DDLPS is characterized by MDM2 amplification and wild-type (non-mutated) p53 protein. Through inhibition of MDM2 and stabilization of the p53 protein, BTX-A51 may activate apoptosis of DDLPS. To test this hypothesis, BTX-A51 is being evaluated in an investigator sponsored Phase 1b study in unresectable or metastatic DDLPS.
Expanded Access
Edgewood Oncology does not currently have an approved access program for BTX-A51. We encourage patients to speak with their physicians about treatment options that may be right for them.
References
Minzel W, Venkatachalam A, Fink A, Hung E, Brachya G, Burstain I, et al. Small Molecules Co-targeting CKIα and the Transcriptional Kinases CDK7/9 Control AML in Preclinical Models. Cell. 2018;175(1):171–185.

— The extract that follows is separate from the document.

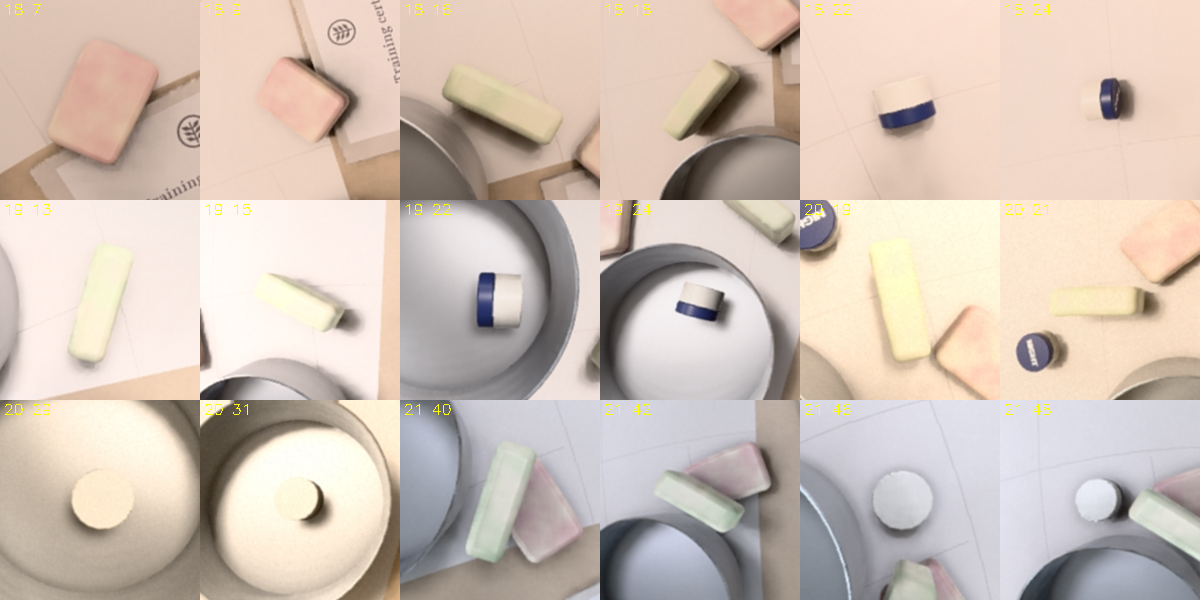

Ball B, Borthakur G, Stein AS, Chan K, Thai DL, and Stein E. Safety and efficacy of casein kinase 1α and cyclin dependent kinase 7/9 inhibition in patients with relapsed or refractory AML: A first-in-human study of BTX-A51. J Clin Oncol 40, 2022 (suppl 16; abstr 7030).
Velimirovic M, Gerratana L, Davis AA, Dai SC, Cheng J, Iafrate AJ, et al. Landscape of GATA3 mutations identified from circulating tumor DNA clinical testing and their impact on disease outcomes in estrogen receptor-positive (ER+) metastatic breast cancers treated with endocrine therapies. J Clin Oncol 39, 2021 (suppl 15; abstr 1065).
Li, A, Schleicher SM, Andre F, and Mitri ZA. Genomic Alteration in Metastatic Breast Cancer and Its Treatment. Am Soc Clin Oncol Educ Book 40, 30-43(2020).
Bianco G, Coto-Llerena M, Gallon J, Kancherla V, Taha-Mehlitz S, Marinucci M, et al. GATA3 and MDM2 are synthetic lethal in estrogen receptor-positive breast cancers. Commun Biol. 2022;5(1):373.
Coombes RC, Howell, S, Lord, SR, Kenny L, Mansi, J, Mitri Z, et al. Dose escalation and expansion cohorts in patients with advanced breast cancer in a Phase I study of the CDK7-inhibitor samuraciclib. Nat Commun 14, 4444 (2023).